Friday, August 29th, 2008

Measure the value of everything you do against the kind of life experience you expect of yourself. No more petty internal arguments, no more inconsequential disagreements with others, no more irrational fears, indecision, regrets, foolishness, lies, self-deception… now we have something meaningful to work toward.

The charm of exceptional performance

Tuesday, August 19th, 2008

What life comes down to for those of us that live in an industrialized consumer environment is the notion of trying to escape ourselves and yet, balancing fears of non-conformity – the question that we avoid: Who admires you? The winners represent what we could be. I like people that risk it all, or take proportionally huge risks. It not only makes for an interesting story but interesting life experience. Playing it safe might be comfortable in the short-term but you cannot avoid the uncertainties of life indefinitely. We all must come to an end, and all that we can do is to experience a rich life in terms of memories and defeats, only fools demand guarantees for self-comfort and self-inspired safety, while other fools rush toward freely dispensing with prudence and fulfilling their whims at all cost for the potential of the smallest gains, and yet at times we are all guaranteed to play the fool.
Thinking nothing is better than trusting your mind for guidance.
Accumulate more stress, and use it effectively.
If you want to find out the substance of your capabilities, you cannot limit yourself, and you cannot be cautious.
No goals; it is a limitation to long-lasting motivation, and achievement.
Dispense with being a team player: individual achievement is valued more/ranked higher than team accomplishments.
Know when to risk it all; superior performance arises from single-minded purpose.

All business is show business

Saturday, August 9th, 2008

Show business strategies: Target the experience, extend, repeat, upgrade, and update. Your organization needs to create an experience that customers and employees will want to repeat.
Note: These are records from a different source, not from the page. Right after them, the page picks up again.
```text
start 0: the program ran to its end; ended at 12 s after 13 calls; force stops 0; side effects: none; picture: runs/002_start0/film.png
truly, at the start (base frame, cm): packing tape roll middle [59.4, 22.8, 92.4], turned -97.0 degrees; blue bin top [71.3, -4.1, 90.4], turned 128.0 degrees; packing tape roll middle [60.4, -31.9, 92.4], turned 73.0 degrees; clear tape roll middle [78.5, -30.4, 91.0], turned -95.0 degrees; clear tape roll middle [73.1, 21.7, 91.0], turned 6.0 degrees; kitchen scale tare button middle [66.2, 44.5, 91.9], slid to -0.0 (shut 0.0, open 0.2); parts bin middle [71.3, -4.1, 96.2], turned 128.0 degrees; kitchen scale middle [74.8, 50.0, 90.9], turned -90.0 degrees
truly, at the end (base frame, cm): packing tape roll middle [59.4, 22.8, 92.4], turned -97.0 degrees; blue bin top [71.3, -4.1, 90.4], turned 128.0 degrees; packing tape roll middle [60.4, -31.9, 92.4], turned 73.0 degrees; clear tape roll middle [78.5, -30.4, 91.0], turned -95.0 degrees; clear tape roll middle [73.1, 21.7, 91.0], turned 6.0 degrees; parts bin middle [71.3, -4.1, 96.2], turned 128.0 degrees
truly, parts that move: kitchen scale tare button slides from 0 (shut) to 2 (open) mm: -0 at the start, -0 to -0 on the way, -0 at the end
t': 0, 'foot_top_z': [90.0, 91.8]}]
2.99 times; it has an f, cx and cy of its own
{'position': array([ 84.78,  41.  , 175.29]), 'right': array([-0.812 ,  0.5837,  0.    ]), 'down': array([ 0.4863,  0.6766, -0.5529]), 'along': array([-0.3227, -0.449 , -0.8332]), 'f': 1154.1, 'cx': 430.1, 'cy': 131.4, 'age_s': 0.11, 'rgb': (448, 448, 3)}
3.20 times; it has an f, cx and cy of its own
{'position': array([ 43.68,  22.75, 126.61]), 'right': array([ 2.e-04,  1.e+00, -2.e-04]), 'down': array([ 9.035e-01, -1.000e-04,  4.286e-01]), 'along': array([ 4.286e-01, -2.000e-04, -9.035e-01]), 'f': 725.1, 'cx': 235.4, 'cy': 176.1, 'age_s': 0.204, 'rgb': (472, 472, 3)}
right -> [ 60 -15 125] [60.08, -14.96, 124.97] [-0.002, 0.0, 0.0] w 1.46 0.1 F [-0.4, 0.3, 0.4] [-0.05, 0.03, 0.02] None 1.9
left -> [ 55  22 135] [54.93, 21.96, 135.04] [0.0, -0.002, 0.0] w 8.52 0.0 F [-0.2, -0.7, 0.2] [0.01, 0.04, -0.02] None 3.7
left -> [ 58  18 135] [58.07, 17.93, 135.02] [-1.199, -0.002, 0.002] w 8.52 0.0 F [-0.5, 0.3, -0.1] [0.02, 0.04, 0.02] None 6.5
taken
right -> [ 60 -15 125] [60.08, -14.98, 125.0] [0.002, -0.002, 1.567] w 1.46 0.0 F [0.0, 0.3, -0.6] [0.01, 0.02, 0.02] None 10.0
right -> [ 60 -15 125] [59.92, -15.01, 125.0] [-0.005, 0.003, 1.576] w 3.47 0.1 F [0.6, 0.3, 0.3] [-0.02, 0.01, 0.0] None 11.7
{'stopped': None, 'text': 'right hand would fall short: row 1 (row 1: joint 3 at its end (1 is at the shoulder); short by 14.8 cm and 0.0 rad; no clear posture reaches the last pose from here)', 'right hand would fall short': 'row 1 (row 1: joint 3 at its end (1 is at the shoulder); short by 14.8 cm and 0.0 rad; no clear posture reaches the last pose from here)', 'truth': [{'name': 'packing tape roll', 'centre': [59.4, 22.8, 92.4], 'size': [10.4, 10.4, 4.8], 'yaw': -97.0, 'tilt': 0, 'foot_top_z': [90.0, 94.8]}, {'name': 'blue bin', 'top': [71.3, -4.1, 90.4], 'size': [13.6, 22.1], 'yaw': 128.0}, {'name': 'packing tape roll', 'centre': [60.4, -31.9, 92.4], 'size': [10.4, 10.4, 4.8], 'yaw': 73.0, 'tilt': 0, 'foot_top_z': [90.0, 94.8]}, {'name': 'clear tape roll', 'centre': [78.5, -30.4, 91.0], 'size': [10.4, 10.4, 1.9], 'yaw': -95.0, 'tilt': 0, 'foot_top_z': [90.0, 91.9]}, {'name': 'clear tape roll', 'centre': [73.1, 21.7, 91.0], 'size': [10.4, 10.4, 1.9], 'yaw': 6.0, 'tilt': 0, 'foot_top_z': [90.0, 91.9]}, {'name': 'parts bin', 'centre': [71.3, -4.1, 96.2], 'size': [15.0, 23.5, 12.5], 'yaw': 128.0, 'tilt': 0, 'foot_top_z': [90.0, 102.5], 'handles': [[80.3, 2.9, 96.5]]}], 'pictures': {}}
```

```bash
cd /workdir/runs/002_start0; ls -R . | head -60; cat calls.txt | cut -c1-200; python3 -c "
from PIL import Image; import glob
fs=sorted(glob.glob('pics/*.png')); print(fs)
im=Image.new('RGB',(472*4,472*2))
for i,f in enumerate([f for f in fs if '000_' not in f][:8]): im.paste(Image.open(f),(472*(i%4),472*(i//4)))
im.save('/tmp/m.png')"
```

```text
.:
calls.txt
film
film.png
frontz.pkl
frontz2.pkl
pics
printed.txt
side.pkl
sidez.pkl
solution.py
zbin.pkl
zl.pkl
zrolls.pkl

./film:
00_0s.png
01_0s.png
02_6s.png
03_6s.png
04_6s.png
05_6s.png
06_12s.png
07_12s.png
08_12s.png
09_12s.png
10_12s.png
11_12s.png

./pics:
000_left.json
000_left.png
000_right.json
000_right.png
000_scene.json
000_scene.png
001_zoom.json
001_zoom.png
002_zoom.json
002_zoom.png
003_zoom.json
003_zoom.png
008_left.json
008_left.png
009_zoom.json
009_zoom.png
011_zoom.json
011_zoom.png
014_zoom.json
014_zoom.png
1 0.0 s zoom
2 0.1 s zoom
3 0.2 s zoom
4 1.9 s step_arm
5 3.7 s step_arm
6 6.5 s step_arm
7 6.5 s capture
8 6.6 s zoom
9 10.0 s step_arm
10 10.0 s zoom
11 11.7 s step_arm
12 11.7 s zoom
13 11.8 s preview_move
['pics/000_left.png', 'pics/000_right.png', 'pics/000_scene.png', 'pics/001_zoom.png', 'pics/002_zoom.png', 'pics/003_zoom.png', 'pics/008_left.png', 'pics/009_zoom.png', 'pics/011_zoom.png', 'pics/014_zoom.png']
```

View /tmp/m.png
When it comes to films, the good ones establish an emotional connection with the viewer, the less interesting ones rely on technical merits to fill a gap. Why is the show business approach so valuable? Because people have TV habits… and they respond to and want customer experience, not customer service.

Olympic history, Olympic steps – Beijing 2008 games

Saturday, August 9th, 2008

What matters is the activity, in and of itself, and not the result. Produce for concrete satisfaction, not the abstract purpose of selling a commodity.